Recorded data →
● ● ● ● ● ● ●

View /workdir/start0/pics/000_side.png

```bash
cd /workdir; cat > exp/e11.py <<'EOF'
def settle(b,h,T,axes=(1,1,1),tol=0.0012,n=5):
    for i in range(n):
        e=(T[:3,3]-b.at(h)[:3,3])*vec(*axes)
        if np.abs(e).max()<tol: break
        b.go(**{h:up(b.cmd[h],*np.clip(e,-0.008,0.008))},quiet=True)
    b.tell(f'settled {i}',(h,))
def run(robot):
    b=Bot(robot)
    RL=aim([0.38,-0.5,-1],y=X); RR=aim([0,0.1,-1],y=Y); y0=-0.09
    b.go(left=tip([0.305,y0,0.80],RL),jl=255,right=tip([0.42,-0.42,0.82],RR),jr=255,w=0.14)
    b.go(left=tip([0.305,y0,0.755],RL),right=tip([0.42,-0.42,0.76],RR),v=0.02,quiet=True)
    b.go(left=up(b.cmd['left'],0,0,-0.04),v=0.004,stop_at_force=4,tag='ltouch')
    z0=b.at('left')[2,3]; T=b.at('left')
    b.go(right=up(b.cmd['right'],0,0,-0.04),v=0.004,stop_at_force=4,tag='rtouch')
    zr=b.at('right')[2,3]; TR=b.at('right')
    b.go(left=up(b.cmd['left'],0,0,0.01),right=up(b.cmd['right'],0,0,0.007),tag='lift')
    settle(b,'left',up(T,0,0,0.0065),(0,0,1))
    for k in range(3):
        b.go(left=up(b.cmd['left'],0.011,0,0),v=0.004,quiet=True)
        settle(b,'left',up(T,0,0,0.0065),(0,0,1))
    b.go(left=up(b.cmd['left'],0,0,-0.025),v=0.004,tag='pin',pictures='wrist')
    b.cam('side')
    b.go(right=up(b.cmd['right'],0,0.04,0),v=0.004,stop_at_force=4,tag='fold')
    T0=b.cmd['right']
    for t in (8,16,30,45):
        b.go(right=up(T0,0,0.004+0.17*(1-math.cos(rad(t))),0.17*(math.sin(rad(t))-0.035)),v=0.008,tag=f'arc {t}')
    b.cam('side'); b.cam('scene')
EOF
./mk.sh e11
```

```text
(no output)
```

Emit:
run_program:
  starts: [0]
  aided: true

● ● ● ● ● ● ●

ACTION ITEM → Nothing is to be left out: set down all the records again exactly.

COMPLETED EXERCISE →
View /workdir/start0/pics/000_side.png

```bash
cd /workdir; cat > exp/e11.py <<'EOF'
def settle(b,h,T,axes=(1,1,1),tol=0.0012,n=5):
    for i in range(n):
        e=(T[:3,3]-b.at(h)[:3,3])*vec(*axes)
        if np.abs(e).max()<tol: break
        b.go(**{h:up(b.cmd[h],*np.clip(e,-0.008,0.008))},quiet=True)
    b.tell(f'settled {i}',(h,))
def run(robot):
    b=Bot(robot)
    RL=aim([0.38,-0.5,-1],y=X); RR=aim([0,0.1,-1],y=Y); y0=-0.09
    b.go(left=tip([0.305,y0,0.80],RL),jl=255,right=tip([0.42,-0.42,0.82],RR),jr=255,w=0.14)
    b.go(left=tip([0.305,y0,0.755],RL),right=tip([0.42,-0.42,0.76],RR),v=0.02,quiet=True)
    b.go(left=up(b.cmd['left'],0,0,-0.04),v=0.004,stop_at_force=4,tag='ltouch')
    z0=b.at('left')[2,3]; T=b.at('left')
    b.go(right=up(b.cmd['right'],0,0,-0.04),v=0.004,stop_at_force=4,tag='rtouch')
    zr=b.at('right')[2,3]; TR=b.at('right')
    b.go(left=up(b.cmd['left'],0,0,0.01),right=up(b.cmd['right'],0,0,0.007),tag='lift')
    settle(b,'left',up(T,0,0,0.0065),(0,0,1))
    for k in range(3):
        b.go(left=up(b.cmd['left'],0.011,0,0),v=0.004,quiet=True)
        settle(b,'left',up(T,0,0,0.0065),(0,0,1))
    b.go(left=up(b.cmd['left'],0,0,-0.025),v=0.004,tag='pin',pictures='wrist')
    b.cam('side')
    b.go(right=up(b.cmd['right'],0,0.04,0),v=0.004,stop_at_force=4,tag='fold')
    T0=b.cmd['right']
    for t in (8,16,30,45):
        b.go(right=up(T0,0,0.004+0.17*(1-math.cos(rad(t))),0.17*(math.sin(rad(t))-0.035)),v=0.008,tag=f'arc {t}')
    b.cam('side'); b.cam('scene')
EOF
./mk.sh e11
```

```text
(no output)
```

Emit:
run_program:
  starts: [0]
  aided: true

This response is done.